Ten years earlier, in 1852, Francis Walle of Bethlehem, Pennsylvania, had patented a machine that cut the paper, folded it and pasted it with flour paste to make a bag. When cotton became almost non-existent, other paper bag machinery was invented. Someone decided that paper bags were a good place for advertisements.

Store counters were boards usually extended well out in front. This was so that women wearing hoop skirts could shop in comfort. In 1879 counters with refrigerators underneath came into vogue.

As more goods came on the market, competition among wholesalers grew keener. Suppliers began to give storekeepers all kinds of fancy fixtures printed with their advertising. An iron flag holder to hang from the ceiling advertised Day’s Soap.

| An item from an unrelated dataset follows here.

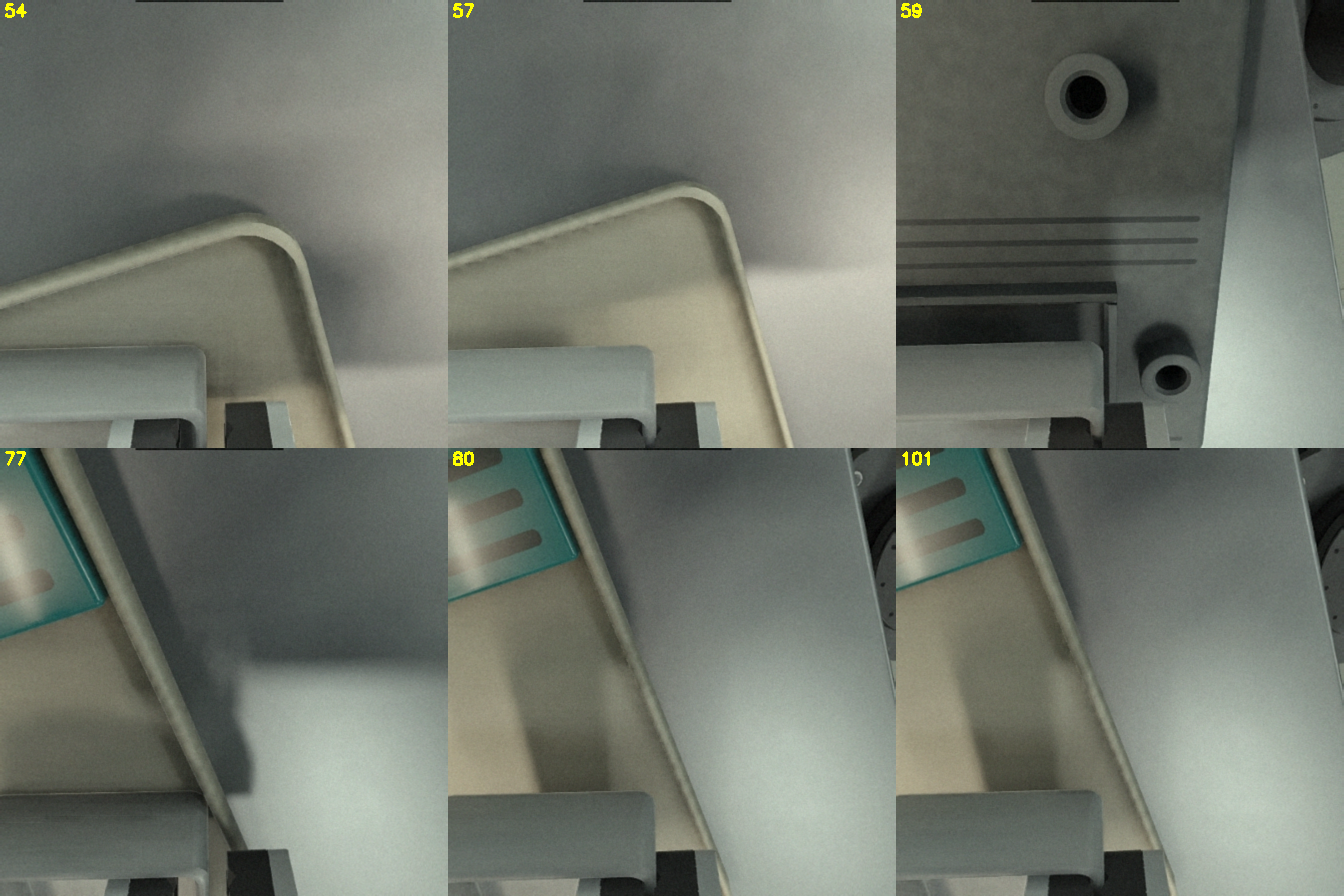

A wooden bag rack holding a dozen different sizes of paper bags called attention to a specific wholesaler. Mustard maker Mulford gave away an eight-day clock, as did the makers of Non Such Mincemeat. Some companies gave showcases to house their products, such as thread.

The storekeeper accepted all promotional tokens gratefully and hung them on his crowded walls or set them on his cluttered counter. While the general effect was one of added confusion, at least the storekeeper could easily read the time and temperature and knew where to find certain things, such as a spool of thread or a cigar.

Today we find old general stores mainly in museums. However, there are still some general stores around in rural areas and they are fun just to visit. Personally, I love to grocery shop and have been known to spend twice as much time as necessary doing so. I used to enjoy reading the various recipes on the canned goods and boxes of pasta.

Now all of those can easily be found on the Internet. But it was so much fun getting all of this knowledge by visiting the general store full of anything including the kitchen sink. Best of all, I would be surrounded by neighbors and local acquaintances.